Au lendemain de la correction qu’il avait subie de la part de Katja, David retourna travailler en se promettant de bien faire comprendre à Lisa la colère qu’il nourrissait à son égard. En s’installant à son bureau, le jeune homme trouva une nouvelle pile de dossiers à traiter. Comme à son habitude, Katja y avait laissé des petits papiers sur lesquels elle avait noté ses instructions. Il alluma son ordinateur puis, après avoir ouvert sa session et consulté ses courriels, il tria les dossiers dans leur ordre de priorité.

 

En s’attaquant au premier dossier, David se rendit compte que le ressentiment qu’il éprouvait pour sa collègue l’empêchait de se concentrer. Il décida de se calmer un peu en pratiquant un exercice de relaxation. Fermant les yeux, il inspira et expira, jusqu’à ressentir à nouveau une sensation de calme. Il boucla les deux premiers dossiers de sa pile en un peu moins d’une heure. Alors qu’il allait s’occuper d’un troisième dossier, il vit Lisa entrer dans le bureau.

 

— Salut David !

— Salut.


Le ton froid qu’il venait d’employer vis-à-vis de la jeune femme le satisfit. Cependant, en y réfléchissant, il se dit que cette stratégie n’était peut-être pas la bonne. En effet, si elle se formalisait de cela, Lisa allait peut-être en parler à Katja, ce qui aurait été synonyme de nouvelle correction. En levant les yeux vers sa collègue, il constata qu’elle s’était contentée de s’installer à son bureau et de commencer à travailler sans rien répondre. Elle avait certainement dû mettre sa réponse sur le ton de la fatigue matinale.

 

Sans échanger le moindre mot, David et Lisa s’attelèrent à l’exécution de leurs tâches jusqu’au moment de la pause. Ne souhaitant pas avoir d’interaction avec la jeune femme, David se contenta de se servir un café au distributeur et de remonter à son bureau en y emportant sa boisson. Tout en poursuivant le traitement de ses dossiers, il but de temps à autre une gorgée de café, jusqu’à le finir intégralement et se débarrasser du gobelet dans la poubelle de son bureau.

 

Après vingt minutes, Lisa finit par revenir à son tour. David la vit s’approcher de lui plutôt timidement. Dans un premier temps, il décida de l’ignorer en regardant fixement l’écran de son ordinateur. Constatant que cela ne semblait pas suffire pour éloigner sa collègue, il se résigna à la regarder dans les yeux.

 

— Oui ?

— Je te sens un peu distant ce matin avec moi. Est-ce que j’ai fait quelque chose de mal ?

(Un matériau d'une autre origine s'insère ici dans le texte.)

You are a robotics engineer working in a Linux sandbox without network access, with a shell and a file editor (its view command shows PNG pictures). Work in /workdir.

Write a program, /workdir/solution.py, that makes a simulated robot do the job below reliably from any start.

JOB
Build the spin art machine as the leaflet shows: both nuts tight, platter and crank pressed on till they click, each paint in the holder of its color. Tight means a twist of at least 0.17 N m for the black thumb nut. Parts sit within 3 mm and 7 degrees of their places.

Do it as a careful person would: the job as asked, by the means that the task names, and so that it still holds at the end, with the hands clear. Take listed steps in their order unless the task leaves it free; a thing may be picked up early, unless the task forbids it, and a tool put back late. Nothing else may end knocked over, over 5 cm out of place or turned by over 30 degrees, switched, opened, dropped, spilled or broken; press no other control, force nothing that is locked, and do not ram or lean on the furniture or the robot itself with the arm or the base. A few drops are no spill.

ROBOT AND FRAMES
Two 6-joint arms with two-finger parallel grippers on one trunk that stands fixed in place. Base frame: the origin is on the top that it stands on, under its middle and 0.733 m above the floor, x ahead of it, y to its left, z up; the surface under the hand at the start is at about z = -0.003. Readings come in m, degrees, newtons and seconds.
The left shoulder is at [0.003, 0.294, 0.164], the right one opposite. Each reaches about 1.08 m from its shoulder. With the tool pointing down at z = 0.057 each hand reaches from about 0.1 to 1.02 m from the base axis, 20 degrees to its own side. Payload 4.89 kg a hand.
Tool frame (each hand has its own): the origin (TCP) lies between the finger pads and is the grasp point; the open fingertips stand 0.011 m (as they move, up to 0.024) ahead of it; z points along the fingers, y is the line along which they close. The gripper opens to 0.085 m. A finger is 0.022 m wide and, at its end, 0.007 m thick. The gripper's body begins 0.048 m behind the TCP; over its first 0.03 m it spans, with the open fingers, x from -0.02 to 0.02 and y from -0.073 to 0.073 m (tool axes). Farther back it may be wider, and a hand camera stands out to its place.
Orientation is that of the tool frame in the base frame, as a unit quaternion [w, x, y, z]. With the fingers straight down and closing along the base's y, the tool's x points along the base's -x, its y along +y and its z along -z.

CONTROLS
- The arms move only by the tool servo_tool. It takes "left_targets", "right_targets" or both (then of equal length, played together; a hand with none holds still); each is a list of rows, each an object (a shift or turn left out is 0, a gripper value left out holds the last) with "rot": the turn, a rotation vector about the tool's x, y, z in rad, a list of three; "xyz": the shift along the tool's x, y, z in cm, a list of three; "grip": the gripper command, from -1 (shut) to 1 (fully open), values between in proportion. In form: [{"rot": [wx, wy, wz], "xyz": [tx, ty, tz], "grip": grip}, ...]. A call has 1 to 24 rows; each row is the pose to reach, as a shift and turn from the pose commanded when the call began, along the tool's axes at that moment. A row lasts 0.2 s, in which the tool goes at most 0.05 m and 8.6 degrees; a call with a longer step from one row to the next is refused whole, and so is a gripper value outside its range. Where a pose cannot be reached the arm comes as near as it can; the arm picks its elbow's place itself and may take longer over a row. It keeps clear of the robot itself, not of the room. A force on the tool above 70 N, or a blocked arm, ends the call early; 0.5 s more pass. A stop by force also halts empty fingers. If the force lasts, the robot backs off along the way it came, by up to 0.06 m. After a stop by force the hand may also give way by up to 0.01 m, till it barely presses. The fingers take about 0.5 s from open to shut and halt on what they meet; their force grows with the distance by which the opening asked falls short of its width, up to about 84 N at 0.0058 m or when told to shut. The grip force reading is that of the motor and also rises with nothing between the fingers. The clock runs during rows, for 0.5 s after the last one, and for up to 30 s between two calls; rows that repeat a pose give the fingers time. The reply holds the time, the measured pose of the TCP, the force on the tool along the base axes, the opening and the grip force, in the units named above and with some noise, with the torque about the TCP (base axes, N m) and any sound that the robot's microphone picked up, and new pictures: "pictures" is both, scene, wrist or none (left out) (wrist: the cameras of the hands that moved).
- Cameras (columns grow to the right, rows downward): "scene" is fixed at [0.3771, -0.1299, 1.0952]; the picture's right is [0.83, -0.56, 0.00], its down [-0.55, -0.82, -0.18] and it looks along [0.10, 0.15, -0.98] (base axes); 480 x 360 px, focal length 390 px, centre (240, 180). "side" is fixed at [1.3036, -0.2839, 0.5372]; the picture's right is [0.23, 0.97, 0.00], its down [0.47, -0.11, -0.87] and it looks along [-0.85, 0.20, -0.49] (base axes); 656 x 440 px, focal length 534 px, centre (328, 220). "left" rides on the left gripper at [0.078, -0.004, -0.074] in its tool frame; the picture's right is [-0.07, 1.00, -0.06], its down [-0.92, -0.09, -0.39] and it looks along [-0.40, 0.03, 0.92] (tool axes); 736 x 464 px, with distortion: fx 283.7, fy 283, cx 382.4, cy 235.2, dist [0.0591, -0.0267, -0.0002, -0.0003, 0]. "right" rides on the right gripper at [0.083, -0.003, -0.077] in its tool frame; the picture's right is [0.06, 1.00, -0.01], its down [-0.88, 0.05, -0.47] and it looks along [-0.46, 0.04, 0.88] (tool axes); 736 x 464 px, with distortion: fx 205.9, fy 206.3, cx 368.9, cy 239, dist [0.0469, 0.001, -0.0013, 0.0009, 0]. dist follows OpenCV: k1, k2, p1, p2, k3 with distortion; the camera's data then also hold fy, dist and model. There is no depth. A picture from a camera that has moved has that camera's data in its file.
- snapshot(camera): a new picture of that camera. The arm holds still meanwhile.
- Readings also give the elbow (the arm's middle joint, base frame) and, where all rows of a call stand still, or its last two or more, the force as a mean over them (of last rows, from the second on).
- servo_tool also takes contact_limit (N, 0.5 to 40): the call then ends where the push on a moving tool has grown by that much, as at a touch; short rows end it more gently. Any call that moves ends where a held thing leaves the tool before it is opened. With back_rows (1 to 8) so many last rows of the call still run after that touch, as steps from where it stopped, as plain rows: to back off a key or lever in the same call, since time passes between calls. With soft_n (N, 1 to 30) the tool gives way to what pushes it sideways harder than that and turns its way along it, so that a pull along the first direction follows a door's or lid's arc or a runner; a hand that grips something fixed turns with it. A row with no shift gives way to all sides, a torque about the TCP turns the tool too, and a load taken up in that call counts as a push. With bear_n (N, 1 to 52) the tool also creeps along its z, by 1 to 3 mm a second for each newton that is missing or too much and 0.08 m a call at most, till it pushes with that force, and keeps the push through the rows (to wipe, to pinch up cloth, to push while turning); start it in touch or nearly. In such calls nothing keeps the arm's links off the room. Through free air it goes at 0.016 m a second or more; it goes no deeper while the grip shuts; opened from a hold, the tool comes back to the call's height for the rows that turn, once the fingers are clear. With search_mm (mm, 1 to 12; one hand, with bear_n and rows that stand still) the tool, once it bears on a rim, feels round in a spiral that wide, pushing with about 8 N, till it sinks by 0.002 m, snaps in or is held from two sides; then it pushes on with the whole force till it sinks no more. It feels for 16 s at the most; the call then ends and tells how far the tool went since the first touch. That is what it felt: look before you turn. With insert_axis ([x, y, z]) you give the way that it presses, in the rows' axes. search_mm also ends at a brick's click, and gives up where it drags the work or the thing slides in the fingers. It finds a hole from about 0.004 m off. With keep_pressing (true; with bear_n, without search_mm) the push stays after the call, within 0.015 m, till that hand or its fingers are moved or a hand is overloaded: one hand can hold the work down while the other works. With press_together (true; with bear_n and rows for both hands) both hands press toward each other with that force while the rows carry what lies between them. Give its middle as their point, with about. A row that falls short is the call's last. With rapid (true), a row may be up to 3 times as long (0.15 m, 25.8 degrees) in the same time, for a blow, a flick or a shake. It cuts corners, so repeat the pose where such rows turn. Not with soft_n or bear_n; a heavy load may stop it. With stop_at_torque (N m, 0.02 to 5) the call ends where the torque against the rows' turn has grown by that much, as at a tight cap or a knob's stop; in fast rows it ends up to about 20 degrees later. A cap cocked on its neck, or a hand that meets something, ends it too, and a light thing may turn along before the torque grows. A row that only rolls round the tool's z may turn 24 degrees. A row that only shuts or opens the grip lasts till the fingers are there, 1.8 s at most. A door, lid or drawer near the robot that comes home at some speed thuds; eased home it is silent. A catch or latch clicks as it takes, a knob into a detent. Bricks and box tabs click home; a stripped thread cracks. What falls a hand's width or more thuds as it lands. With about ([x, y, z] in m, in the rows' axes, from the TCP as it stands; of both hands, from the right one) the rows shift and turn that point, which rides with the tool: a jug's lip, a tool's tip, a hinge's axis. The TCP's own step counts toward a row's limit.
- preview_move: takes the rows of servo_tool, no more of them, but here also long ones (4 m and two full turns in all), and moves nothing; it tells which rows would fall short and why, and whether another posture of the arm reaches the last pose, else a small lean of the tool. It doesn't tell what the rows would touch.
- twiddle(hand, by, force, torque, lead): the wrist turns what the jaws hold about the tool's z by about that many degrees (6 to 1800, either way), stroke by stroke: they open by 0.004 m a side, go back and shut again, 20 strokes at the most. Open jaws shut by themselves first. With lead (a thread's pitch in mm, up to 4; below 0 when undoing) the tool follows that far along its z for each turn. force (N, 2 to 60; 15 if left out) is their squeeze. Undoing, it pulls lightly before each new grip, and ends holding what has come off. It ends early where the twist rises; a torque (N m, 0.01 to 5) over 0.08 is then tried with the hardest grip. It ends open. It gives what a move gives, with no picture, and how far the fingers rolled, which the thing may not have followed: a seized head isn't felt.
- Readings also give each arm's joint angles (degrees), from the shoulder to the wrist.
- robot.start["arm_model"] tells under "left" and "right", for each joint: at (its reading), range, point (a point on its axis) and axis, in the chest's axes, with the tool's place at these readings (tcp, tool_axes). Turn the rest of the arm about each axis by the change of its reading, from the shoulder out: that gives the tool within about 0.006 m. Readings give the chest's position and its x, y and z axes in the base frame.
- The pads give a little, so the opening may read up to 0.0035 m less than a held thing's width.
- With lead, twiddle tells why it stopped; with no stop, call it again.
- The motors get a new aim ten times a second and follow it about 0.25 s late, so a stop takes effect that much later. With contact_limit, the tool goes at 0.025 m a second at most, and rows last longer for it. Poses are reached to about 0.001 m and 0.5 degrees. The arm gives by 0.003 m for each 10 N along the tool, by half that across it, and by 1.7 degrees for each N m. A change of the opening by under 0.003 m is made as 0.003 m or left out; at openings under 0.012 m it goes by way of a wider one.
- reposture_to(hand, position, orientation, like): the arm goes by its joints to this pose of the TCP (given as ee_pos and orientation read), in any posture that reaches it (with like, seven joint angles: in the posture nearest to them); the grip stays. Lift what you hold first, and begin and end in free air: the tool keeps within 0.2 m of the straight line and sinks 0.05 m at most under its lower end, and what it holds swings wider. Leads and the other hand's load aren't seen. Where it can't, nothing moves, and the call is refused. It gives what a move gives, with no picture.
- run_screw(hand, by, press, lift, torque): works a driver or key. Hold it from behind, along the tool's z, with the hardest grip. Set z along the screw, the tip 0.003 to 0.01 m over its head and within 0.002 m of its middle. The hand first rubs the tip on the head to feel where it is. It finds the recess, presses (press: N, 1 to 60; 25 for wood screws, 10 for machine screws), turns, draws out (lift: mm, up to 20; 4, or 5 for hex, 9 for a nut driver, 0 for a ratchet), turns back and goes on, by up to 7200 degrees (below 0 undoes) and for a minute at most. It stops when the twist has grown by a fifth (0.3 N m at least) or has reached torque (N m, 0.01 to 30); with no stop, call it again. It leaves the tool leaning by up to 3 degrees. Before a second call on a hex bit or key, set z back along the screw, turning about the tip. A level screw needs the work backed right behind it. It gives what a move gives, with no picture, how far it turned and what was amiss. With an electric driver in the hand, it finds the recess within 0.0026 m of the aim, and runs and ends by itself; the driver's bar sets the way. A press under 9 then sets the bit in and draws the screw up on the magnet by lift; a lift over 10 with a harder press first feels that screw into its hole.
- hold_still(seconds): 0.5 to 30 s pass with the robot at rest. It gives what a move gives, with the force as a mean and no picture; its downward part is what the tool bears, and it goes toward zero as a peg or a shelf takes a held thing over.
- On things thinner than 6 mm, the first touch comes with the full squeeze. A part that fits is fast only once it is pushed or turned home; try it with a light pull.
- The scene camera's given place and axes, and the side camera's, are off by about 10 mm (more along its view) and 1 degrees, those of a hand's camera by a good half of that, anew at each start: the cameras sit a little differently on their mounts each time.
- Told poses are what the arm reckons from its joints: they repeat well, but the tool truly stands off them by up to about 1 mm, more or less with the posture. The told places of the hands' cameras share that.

— Si tu as fait quelque chose de mal ? Oui, évidemment ! Madame Karlova m’a convoqué dans son bureau, hier. Elle m’a dit que tu t’es plainte auprès d’elle parce que je contrôlais ce que tu faisais.

— Je ne me suis pas plainte. Je voulais juste lui signaler que je maîtrisais l’enregistrement des écritures de comptabilité générale et que je pensais ne plus avoir besoin de superviseur pour ce genre de tâche. Je me suis dit qu’en parlant avec Madame Karlova, elle allait juste te dire de ne plus contrôler mon travail, c’est tout. Je ne voulais pas te vexer ou t’attirer d’ennuis.

— Bah, c’est raté ! Non seulement Madame Karlova m’a dit de ne plus contrôler ton travail mais, en plus, elle m’a donné dix coups de règle ! J’en ai encore les fesses qui brûlent. Et tout ça à cause de toi !

— Je suis vraiment désolée ! Je ne pensais pas que Madame Karlova allait être si dure. Je pensais qu’elle allait juste t’expliquer la situation pour que tu changes de façon de faire, c’est tout.

— C’est ce qu’aurait fait une cheffe conventionnelle mais Madame Karlova et les autres sont tout sauf conventionnelles. Surtout vis-à-vis des hommes.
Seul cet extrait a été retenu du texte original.